Bottom line: a quick loan should only be used to repay existing debt if it clearly lowers your total cost, improves monthly affordability, and fits into a realistic repayment plan. If it increases the total repayable amount, tightens your budget, or creates another short repayment cycle, it is likely to worsen your position.
FAQs
Can a quick loan help me avoid bad credit?
Potentially, but only if it prevents a missed payment without creating a new one. If the new loan is unaffordable and you miss that repayment too, the damage can simply continue under a different account.
Is using a quick loan to pay another debt the same as debt consolidation?
No. Debt consolidation usually means restructuring multiple debts into a more manageable arrangement, ideally with clearer or better repayment terms. A quick loan used to settle one account is often just debt replacement, and it only makes sense if the new terms are genuinely better.
Should I focus only on the monthly instalment?
No. You should look at the full cost of credit, including interest, fees, insurance where applicable, repayment term, debit order timing, and the total amount repayable. A lower instalment can still cost more overall if the term is longer or the fees are high.
What if I already have several debts and can’t keep up?

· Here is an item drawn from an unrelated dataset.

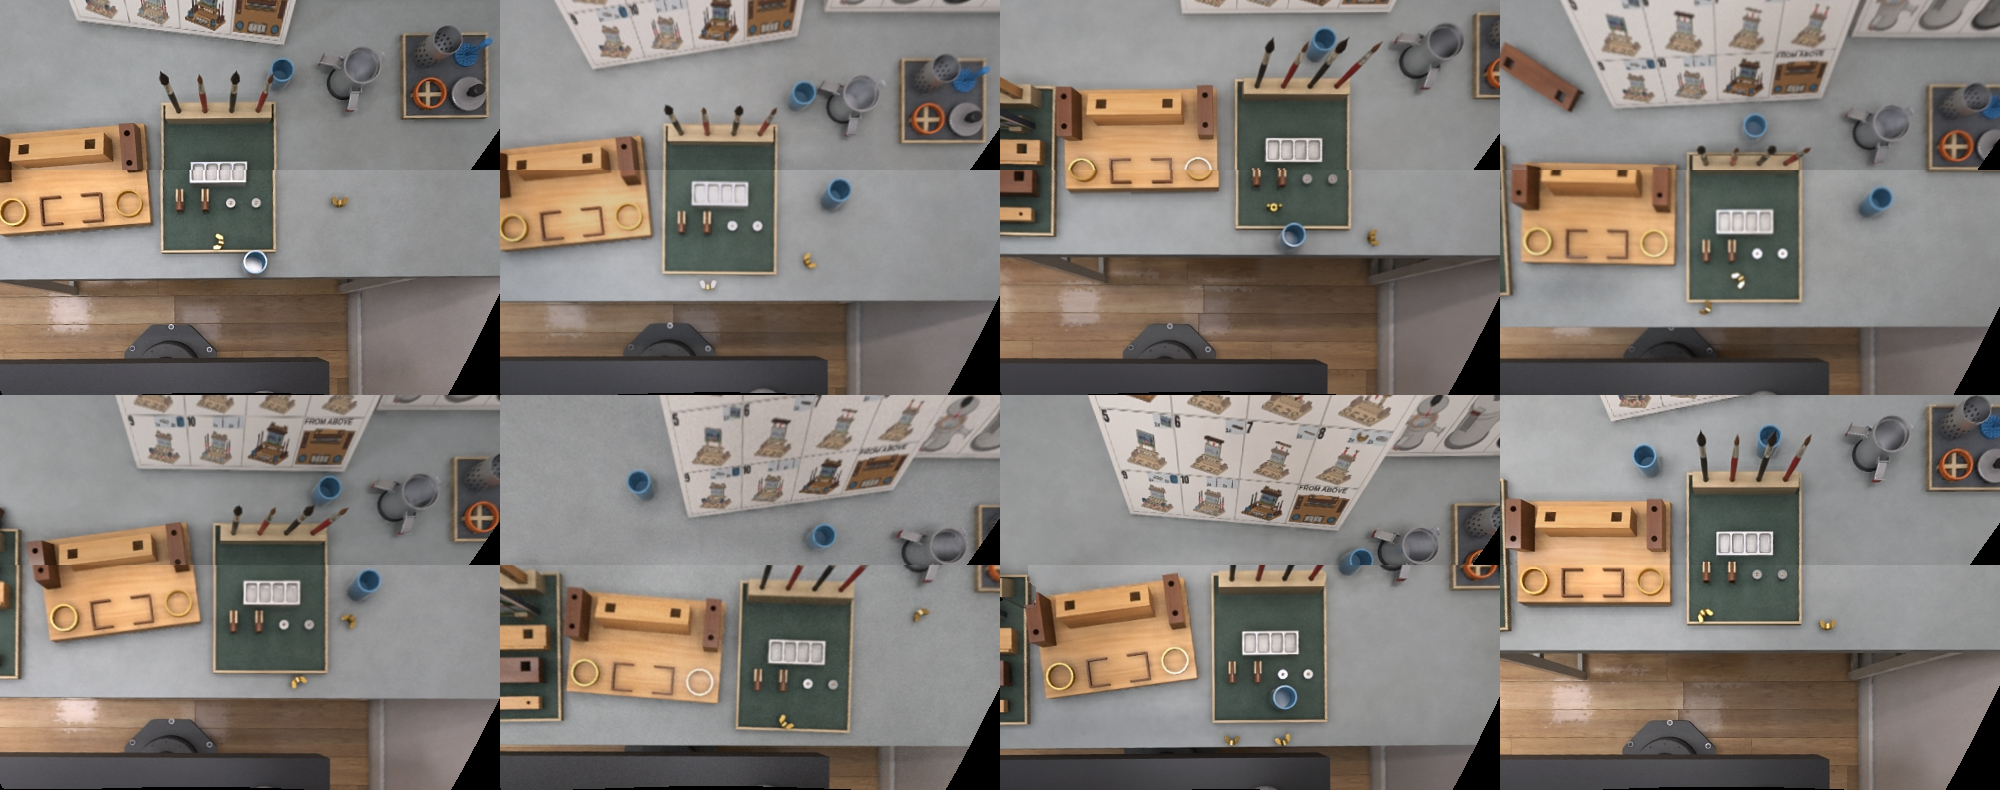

If you are already struggling across multiple accounts, taking another short-term loan may increase the pressure. In that situation, it may be more appropriate to review structured options, reduce unnecessary expenses, speak to your credit providers early, and avoid taking on fresh debt just because it is fast.
Does quick approval mean I am guaranteed to get the loan?
No. A fast application process does not mean guaranteed approval. A lender may still decline the application after checking affordability, your credit profile, identity details, fraud risk, and its own internal lending criteria.
This content is for general educational purposes only and should not be treated as personal financial or legal advice. Consumers should confirm final rates, fees, repayment terms, and disclosures directly with the credit provider before accepting any offer.